In 1998, José Saramago won the Nobel Prize for literature. Harold Bloom singled him out as a writer with a particular vision. His novel Blindness (1995) has the following title in Portuguese: Ensaio sobre a cegueira.
A story about blindness affecting an unknown city. Only the ophthalmologist's wife escapes it. The story is set in an establishment and the panic of the characters is superbly described. It's an allegorical tale with soldiers guarding the hospital and a government denying the pandemic. Inside is placed opposite outside and suddenly the blindness “disappears" and everyone can see again … Strange, symbolic names like The old man with the black eye patch and The boy with the squint alert the reader to the fact that something more is happening here than a mere literal narrative.
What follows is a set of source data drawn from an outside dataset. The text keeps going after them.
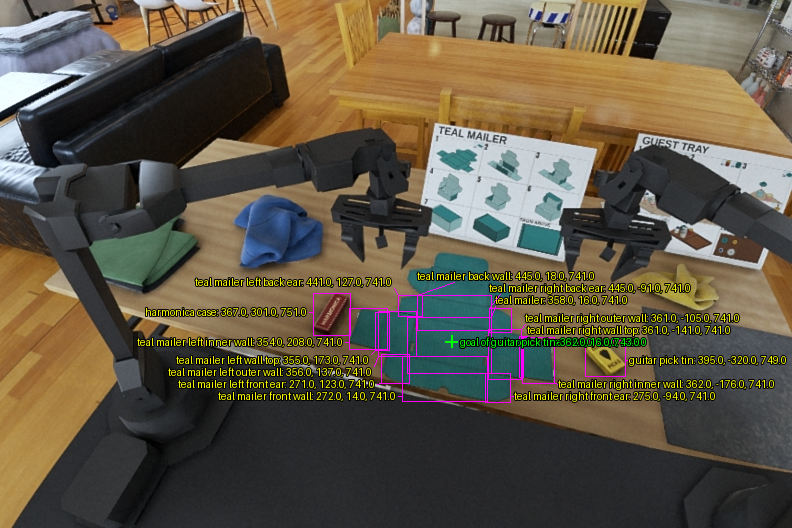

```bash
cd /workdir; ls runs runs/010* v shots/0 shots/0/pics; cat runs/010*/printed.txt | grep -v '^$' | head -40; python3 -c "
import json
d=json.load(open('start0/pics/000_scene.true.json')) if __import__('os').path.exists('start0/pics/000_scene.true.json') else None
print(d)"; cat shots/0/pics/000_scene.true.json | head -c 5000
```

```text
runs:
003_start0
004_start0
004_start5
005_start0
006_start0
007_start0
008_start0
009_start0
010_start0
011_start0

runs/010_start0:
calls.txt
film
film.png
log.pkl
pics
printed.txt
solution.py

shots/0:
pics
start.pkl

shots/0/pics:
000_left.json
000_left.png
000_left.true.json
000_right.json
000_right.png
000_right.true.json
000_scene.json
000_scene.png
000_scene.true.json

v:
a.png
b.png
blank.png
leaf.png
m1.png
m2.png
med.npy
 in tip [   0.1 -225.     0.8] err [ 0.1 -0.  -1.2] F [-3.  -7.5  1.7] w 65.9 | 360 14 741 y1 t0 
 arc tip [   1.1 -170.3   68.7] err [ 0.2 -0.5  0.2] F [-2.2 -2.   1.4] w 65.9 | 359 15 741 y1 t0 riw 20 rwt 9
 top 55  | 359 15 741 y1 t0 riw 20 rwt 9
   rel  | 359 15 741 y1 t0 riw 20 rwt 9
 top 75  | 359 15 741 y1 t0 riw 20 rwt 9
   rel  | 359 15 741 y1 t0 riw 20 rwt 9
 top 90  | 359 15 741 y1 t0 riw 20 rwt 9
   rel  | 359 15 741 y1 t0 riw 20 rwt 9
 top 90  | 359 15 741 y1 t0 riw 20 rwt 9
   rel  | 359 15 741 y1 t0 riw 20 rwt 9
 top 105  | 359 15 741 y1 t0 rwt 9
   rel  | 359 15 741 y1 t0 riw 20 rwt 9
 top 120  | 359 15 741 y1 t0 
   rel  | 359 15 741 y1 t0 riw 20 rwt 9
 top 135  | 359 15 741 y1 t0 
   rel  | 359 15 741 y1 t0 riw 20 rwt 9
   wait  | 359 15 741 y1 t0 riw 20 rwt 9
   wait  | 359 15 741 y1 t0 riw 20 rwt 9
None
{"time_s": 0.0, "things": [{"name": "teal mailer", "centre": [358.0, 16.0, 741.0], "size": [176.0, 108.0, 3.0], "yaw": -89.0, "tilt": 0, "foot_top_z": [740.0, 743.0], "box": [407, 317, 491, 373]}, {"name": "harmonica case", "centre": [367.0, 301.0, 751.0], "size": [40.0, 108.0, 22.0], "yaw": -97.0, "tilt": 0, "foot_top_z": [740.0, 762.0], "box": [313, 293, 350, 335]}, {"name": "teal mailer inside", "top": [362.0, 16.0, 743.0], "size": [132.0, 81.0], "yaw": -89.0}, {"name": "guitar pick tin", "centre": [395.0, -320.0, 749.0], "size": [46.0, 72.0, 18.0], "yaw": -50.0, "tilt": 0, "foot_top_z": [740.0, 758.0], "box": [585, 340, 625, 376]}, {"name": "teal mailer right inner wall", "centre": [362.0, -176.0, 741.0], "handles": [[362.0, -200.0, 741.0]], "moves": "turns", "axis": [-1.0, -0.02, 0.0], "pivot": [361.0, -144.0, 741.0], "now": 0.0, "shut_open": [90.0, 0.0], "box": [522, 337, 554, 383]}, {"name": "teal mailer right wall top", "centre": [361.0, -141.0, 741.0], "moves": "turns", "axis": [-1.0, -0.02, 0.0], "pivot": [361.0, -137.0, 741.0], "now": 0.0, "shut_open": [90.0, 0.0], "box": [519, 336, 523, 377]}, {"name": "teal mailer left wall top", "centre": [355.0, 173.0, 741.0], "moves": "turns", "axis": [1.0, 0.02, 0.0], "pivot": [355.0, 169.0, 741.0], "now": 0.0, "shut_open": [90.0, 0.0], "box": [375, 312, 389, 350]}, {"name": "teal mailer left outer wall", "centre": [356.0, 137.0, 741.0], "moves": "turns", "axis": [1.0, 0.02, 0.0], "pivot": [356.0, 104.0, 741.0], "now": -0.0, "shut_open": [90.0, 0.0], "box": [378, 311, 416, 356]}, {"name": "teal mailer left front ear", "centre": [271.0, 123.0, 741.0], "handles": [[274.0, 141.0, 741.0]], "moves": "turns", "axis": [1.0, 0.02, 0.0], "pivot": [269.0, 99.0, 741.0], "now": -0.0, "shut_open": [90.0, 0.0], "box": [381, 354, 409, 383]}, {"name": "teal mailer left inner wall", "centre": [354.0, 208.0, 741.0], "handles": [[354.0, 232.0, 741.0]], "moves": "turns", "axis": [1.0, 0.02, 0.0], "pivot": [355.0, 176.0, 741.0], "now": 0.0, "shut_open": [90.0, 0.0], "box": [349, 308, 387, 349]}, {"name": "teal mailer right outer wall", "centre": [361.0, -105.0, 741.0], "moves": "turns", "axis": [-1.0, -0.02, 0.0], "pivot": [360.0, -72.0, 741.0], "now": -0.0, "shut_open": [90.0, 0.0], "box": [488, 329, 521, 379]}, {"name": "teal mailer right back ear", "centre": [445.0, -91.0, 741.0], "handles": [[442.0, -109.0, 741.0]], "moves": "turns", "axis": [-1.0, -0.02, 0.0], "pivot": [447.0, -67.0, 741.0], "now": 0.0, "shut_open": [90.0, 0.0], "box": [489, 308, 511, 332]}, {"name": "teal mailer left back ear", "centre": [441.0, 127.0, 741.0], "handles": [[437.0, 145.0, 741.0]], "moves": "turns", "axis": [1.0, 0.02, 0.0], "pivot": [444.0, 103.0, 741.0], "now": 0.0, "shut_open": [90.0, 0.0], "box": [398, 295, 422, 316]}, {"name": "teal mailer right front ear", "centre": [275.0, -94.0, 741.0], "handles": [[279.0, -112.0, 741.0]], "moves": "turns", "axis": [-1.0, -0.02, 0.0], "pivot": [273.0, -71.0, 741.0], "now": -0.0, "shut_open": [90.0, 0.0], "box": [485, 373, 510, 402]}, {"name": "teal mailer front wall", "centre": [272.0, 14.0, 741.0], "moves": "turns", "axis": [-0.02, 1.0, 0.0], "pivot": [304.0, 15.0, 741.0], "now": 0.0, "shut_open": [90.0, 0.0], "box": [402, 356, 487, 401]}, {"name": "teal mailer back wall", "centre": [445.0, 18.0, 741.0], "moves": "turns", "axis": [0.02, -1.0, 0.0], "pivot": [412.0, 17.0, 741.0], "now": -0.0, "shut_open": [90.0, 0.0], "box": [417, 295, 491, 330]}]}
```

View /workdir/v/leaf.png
I lent my copy to someone and unfortunately can't find it anywhere. How much do we really grasp of this country's literature?
The same applies to South American novels.
Carlos Fuentes, Mario Vargas Llosa, with whom Gabriel García Márquez had a fistfight over a pretty woman, and Julio Cortázar's fanciful novels are excellent. As are Jorge Luis Borges' short stories.
During a visit to Colombia (December 2017-January 2018), this reader thoroughly realised that One Hundred Years of Solitude is essentially a loaded allegorical and political novel. Here's how this text begins:
Many years later, as he faced the firing squad, Colonel Aureliano Buendia was to remember that distant afternoon when his father took him to discover ice. At that time, Macondo was a village of twenty adobe houses, built on the bank of a river of clear water that ran along a bed of polished stones, which were white and enormous, like prehistoric eggs. The world was so recent that many things lacked names, and in order to indicate them it was necessary to point.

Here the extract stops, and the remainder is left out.